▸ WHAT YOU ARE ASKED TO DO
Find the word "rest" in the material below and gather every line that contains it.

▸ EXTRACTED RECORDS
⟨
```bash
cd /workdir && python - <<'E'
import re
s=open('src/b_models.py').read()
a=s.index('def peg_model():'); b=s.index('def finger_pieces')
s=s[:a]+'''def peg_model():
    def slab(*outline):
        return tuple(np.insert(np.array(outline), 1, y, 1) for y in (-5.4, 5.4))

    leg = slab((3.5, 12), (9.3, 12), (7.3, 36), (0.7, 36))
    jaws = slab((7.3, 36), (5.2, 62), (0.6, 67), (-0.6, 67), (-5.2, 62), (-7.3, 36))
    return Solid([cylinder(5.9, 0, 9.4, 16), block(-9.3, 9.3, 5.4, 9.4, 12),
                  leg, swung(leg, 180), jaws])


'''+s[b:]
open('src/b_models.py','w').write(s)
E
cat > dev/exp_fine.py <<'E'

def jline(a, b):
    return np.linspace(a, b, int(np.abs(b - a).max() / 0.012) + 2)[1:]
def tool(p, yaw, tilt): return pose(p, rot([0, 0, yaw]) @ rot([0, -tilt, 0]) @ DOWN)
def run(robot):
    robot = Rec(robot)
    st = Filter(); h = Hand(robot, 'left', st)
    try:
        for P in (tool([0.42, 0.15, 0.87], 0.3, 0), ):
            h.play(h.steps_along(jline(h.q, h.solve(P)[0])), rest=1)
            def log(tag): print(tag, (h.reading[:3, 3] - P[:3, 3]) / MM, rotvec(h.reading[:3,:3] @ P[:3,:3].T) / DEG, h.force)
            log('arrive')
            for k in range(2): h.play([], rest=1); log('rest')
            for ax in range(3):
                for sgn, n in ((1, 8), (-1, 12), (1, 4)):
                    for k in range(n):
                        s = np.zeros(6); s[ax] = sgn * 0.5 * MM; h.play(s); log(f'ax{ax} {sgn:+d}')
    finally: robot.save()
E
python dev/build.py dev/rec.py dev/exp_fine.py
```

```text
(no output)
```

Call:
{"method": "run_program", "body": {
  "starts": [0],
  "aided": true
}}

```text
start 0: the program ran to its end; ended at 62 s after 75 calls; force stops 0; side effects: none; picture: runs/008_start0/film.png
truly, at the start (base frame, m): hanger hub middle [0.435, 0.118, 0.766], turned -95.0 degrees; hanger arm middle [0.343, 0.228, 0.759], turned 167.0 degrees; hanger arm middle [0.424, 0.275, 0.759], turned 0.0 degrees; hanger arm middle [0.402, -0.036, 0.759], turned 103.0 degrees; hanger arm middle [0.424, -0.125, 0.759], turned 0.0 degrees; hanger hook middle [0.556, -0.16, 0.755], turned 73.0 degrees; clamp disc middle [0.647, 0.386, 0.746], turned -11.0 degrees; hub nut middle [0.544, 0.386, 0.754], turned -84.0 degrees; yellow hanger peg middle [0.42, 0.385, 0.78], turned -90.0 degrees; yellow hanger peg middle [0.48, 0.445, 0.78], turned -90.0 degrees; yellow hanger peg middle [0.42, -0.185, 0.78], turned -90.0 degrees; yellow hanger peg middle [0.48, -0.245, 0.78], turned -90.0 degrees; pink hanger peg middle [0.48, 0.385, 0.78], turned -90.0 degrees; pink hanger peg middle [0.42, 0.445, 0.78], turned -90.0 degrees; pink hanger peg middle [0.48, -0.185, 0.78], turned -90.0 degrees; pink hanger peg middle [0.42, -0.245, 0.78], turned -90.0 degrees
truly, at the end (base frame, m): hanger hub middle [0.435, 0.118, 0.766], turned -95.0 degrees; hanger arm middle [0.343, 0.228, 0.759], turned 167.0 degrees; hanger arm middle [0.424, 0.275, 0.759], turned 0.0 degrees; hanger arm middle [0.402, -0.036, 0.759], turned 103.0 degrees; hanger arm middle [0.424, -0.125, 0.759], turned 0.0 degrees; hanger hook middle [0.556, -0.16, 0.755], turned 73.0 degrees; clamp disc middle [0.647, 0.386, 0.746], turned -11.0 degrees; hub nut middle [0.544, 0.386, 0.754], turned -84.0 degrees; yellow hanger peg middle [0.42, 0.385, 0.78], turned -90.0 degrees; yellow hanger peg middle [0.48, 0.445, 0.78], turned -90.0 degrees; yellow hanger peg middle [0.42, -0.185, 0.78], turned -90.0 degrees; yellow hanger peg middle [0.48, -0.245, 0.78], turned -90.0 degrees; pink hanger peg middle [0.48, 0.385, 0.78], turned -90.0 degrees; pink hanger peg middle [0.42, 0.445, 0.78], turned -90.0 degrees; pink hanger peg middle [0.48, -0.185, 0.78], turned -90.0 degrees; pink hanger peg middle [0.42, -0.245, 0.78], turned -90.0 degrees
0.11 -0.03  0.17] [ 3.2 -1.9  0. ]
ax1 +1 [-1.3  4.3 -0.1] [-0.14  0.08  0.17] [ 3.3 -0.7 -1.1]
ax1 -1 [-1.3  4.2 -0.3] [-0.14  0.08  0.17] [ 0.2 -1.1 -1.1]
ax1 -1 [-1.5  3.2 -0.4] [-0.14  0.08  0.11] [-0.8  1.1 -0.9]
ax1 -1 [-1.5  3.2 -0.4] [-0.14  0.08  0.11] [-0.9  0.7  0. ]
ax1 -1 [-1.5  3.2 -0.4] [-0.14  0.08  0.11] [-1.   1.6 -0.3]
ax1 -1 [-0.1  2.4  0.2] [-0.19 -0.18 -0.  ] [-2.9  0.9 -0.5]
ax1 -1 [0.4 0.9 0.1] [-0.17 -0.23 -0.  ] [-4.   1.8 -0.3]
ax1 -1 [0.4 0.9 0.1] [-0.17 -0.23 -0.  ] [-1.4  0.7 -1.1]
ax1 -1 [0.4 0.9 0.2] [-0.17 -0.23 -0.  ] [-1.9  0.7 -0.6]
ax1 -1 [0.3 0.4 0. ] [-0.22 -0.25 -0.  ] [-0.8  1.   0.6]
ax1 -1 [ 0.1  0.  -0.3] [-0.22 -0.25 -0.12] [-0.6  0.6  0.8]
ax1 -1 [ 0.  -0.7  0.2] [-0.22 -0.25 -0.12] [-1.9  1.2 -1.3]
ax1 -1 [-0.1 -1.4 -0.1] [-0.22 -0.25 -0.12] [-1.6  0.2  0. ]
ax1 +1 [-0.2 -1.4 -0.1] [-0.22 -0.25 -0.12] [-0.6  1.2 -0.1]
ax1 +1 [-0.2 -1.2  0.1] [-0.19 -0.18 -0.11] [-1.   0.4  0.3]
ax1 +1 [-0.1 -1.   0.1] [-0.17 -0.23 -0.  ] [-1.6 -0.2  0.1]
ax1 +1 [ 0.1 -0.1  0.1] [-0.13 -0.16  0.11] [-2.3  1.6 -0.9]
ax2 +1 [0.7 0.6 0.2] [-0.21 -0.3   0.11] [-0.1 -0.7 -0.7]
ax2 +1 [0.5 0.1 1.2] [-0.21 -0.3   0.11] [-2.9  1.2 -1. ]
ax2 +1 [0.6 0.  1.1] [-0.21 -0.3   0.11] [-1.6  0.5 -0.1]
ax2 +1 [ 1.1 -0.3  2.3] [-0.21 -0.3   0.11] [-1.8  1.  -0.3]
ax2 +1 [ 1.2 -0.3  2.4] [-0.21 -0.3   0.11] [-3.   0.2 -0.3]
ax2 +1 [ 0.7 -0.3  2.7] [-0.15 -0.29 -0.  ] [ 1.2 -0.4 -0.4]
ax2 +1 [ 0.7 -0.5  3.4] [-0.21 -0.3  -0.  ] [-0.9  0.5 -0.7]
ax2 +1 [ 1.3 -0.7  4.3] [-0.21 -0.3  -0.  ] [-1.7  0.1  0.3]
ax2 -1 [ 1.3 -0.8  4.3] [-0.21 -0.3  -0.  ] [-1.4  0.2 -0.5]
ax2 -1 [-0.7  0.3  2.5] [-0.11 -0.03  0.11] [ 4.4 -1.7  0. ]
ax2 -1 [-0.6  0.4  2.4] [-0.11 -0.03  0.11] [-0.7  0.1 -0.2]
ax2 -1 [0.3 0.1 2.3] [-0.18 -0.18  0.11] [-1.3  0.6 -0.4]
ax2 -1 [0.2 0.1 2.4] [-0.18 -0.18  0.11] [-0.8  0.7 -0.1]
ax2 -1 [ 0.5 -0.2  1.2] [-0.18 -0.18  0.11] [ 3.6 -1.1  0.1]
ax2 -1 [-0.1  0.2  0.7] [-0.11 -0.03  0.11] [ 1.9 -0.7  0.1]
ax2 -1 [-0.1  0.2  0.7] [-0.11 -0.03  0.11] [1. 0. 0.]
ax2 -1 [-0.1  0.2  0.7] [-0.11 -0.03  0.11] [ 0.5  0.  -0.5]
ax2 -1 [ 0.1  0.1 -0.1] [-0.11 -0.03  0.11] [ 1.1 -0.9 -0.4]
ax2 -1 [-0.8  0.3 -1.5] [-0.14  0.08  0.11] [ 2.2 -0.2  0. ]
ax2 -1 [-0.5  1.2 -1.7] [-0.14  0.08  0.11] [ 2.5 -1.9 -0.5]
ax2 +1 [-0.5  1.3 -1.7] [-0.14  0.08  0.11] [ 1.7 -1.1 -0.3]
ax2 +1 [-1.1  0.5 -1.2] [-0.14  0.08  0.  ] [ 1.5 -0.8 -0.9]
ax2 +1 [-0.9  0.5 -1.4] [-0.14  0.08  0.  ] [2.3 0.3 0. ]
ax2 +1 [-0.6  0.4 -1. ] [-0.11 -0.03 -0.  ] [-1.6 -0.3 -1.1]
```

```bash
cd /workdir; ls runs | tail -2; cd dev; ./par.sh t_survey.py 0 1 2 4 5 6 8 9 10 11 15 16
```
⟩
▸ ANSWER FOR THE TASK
            h.play(h.steps_along(jline(h.q, h.solve(P)[0])), rest=1)
            for k in range(2): h.play([], rest=1); log('rest')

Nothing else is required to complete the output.